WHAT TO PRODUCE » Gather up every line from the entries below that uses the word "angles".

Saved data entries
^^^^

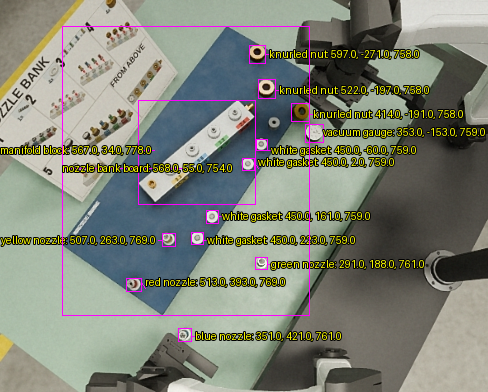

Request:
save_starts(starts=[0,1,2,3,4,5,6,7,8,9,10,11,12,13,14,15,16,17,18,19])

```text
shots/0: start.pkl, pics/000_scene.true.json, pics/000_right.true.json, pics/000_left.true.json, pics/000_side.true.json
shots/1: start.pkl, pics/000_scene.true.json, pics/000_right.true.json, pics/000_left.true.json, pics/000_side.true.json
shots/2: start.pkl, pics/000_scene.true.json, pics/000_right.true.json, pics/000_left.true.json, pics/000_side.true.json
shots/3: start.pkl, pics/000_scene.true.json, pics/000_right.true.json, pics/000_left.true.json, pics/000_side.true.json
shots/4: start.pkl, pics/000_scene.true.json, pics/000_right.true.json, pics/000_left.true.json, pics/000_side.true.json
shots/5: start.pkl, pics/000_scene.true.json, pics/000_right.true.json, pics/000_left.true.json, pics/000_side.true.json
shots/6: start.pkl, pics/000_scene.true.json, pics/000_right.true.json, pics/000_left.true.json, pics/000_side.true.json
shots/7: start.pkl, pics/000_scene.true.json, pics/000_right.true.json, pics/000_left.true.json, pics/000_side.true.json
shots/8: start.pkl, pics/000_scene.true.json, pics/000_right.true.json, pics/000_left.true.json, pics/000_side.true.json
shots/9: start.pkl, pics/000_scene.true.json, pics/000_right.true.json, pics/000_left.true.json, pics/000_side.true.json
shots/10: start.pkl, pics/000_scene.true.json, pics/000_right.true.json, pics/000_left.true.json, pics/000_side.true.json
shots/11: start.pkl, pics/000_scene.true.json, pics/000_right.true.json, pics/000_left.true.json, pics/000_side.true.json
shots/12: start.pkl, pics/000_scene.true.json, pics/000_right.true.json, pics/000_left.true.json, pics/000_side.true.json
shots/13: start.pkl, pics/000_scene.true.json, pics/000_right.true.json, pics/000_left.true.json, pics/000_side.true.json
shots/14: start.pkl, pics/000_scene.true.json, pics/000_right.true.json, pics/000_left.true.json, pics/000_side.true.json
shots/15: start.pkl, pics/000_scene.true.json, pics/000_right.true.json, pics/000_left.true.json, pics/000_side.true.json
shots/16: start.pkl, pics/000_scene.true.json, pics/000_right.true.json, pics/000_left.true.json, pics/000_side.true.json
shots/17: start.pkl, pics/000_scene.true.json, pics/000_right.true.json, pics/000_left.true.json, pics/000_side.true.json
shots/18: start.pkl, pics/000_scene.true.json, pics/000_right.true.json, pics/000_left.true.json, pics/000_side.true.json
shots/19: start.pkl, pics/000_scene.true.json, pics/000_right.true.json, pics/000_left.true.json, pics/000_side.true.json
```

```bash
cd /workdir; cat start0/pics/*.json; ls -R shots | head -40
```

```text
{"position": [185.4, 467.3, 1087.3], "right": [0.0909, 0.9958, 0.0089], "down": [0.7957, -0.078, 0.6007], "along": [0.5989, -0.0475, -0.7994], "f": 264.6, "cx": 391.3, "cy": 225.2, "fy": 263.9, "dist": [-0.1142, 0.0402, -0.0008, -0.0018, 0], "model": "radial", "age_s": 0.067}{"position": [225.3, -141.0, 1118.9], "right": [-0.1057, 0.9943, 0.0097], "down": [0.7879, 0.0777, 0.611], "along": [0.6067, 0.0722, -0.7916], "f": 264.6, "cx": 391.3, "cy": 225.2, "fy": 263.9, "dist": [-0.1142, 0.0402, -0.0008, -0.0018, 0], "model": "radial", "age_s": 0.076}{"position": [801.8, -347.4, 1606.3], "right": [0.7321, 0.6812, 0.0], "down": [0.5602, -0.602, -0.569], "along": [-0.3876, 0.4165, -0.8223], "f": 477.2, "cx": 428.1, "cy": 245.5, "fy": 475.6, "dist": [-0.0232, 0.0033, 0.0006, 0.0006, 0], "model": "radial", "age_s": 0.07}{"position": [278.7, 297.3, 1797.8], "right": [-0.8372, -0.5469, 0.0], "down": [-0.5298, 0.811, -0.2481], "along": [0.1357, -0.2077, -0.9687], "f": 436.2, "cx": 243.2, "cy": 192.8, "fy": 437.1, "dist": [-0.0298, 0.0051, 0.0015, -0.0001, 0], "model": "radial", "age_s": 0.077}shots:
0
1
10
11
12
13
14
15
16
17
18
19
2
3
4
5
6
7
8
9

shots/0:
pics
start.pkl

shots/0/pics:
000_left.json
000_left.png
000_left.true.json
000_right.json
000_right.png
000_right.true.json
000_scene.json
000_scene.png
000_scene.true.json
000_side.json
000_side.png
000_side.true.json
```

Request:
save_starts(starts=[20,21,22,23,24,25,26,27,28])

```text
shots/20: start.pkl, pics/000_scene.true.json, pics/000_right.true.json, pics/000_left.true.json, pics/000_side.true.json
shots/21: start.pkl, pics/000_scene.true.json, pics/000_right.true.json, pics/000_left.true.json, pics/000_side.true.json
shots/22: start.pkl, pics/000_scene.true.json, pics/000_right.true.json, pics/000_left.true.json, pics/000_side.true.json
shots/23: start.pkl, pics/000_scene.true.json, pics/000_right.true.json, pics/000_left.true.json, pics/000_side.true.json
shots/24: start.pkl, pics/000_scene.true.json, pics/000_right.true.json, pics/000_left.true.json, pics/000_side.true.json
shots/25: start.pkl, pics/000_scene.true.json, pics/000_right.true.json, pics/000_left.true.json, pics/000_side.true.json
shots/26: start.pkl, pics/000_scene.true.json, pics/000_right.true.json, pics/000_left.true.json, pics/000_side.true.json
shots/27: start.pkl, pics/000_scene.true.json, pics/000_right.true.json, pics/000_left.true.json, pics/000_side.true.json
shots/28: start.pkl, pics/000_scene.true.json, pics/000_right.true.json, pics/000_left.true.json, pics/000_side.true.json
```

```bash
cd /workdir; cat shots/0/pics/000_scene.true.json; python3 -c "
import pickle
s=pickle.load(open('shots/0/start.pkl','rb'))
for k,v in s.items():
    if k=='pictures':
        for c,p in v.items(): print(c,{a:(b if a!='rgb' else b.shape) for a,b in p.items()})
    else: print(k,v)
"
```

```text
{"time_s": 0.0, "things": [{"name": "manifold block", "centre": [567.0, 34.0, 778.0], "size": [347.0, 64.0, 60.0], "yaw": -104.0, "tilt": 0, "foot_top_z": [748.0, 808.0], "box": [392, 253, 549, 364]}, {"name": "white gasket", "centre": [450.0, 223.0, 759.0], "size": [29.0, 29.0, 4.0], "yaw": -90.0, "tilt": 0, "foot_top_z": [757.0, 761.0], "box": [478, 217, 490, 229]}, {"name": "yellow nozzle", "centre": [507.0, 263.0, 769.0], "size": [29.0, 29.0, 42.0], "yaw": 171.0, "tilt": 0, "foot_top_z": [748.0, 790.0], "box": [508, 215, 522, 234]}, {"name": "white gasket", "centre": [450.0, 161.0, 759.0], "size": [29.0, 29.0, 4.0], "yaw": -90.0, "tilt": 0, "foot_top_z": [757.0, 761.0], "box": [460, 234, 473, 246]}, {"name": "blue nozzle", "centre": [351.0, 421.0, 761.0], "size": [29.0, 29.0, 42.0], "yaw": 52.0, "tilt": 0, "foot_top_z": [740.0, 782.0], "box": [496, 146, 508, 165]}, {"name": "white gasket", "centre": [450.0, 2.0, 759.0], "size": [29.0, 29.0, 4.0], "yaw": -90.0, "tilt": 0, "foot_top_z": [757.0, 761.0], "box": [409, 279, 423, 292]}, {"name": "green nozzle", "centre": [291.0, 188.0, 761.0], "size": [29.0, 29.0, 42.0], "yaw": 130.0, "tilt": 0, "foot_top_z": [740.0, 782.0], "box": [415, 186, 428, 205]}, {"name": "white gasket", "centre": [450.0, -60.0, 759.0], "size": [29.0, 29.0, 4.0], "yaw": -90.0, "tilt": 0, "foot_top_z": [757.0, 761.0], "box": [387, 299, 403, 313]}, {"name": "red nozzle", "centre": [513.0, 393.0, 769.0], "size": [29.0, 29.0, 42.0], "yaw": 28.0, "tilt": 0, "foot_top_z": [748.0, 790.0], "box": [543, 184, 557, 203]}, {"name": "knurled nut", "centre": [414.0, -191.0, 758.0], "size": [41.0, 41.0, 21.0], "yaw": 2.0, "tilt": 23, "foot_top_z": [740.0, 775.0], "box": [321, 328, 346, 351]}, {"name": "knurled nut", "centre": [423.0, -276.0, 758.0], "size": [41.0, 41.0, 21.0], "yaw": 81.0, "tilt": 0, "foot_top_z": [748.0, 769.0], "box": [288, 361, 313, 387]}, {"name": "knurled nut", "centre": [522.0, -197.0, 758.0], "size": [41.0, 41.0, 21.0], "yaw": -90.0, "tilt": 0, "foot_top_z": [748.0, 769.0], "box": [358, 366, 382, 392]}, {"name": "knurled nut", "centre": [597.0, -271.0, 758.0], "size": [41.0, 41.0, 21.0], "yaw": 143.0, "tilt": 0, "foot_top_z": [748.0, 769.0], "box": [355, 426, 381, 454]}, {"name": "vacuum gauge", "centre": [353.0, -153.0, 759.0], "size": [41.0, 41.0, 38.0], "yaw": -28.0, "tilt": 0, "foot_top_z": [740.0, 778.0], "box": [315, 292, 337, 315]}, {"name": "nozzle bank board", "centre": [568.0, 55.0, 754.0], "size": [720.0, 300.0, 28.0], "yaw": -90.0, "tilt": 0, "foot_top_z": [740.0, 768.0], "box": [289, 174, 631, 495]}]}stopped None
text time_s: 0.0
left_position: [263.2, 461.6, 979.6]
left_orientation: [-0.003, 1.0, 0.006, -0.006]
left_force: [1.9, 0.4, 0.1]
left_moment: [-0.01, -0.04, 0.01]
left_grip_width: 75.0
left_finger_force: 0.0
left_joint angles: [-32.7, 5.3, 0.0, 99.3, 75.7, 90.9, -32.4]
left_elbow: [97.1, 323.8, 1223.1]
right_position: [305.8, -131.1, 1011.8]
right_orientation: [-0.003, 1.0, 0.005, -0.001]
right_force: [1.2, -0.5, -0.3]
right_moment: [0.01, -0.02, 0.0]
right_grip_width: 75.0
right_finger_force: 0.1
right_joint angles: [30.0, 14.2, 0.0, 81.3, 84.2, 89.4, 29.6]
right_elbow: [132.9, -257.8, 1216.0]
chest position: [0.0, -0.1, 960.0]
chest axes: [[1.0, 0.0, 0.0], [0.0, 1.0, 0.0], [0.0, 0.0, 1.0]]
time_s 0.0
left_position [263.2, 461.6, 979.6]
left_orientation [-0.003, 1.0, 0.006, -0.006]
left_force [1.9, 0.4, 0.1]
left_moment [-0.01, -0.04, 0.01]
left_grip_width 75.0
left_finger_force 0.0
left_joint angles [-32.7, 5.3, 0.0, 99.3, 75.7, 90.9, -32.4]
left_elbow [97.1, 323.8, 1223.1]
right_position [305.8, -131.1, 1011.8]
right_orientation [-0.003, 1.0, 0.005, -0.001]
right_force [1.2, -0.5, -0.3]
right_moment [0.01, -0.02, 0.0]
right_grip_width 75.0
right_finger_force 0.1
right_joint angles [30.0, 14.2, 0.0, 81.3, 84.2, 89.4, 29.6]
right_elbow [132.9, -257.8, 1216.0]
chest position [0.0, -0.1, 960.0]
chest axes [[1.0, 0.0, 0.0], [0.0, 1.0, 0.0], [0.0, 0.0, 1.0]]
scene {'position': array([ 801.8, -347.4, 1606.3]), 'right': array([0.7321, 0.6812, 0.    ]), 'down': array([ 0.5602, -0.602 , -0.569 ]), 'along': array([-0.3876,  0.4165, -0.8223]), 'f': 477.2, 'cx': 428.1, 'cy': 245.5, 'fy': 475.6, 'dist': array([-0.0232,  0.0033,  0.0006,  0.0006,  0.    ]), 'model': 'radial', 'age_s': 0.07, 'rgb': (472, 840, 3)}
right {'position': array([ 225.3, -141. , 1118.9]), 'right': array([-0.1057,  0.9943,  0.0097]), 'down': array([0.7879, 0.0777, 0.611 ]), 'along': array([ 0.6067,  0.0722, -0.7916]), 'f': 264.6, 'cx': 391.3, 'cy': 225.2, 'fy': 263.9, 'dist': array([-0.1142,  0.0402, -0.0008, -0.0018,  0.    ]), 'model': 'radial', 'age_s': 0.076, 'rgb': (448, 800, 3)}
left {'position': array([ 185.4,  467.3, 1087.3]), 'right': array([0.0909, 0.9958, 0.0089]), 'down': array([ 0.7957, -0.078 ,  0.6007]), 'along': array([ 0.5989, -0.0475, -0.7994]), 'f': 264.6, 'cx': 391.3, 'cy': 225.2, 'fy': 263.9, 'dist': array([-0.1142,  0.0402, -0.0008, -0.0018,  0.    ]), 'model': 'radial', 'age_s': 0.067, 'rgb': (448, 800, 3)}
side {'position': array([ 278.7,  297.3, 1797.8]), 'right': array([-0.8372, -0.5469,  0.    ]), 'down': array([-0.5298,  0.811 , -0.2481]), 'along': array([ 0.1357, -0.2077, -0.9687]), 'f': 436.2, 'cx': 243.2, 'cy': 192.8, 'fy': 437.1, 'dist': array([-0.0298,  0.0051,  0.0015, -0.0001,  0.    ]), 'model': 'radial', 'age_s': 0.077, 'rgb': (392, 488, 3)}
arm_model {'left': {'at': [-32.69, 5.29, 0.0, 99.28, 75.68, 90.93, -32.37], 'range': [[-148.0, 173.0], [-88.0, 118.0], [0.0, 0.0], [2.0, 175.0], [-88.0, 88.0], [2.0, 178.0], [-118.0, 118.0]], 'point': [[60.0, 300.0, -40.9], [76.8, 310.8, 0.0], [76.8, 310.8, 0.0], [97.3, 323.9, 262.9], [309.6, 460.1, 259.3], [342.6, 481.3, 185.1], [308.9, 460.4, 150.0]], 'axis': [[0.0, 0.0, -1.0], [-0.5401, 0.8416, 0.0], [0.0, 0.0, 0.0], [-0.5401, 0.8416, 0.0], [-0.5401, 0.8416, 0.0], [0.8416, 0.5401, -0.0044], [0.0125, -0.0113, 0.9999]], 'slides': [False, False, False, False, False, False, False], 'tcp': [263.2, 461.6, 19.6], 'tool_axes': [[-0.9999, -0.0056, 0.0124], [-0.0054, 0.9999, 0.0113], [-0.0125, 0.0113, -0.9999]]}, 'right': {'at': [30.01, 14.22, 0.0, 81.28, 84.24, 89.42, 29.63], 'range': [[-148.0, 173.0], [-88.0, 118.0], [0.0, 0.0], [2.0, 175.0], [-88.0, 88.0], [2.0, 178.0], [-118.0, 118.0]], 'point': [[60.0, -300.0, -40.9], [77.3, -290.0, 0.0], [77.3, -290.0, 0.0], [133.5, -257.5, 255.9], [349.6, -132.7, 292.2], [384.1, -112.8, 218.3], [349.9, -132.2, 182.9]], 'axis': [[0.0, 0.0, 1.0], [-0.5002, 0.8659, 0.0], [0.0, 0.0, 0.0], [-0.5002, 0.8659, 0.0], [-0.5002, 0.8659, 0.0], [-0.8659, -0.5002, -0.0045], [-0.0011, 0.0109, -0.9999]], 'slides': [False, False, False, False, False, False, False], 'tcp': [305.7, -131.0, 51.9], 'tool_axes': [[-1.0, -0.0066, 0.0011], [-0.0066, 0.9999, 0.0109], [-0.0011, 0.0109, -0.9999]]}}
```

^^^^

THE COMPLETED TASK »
left_joint angles: [-32.7, 5.3, 0.0, 99.3, 75.7, 90.9, -32.4]
right_joint angles: [30.0, 14.2, 0.0, 81.3, 84.2, 89.4, 29.6]
left_joint angles [-32.7, 5.3, 0.0, 99.3, 75.7, 90.9, -32.4]
right_joint angles [30.0, 14.2, 0.0, 81.3, 84.2, 89.4, 29.6]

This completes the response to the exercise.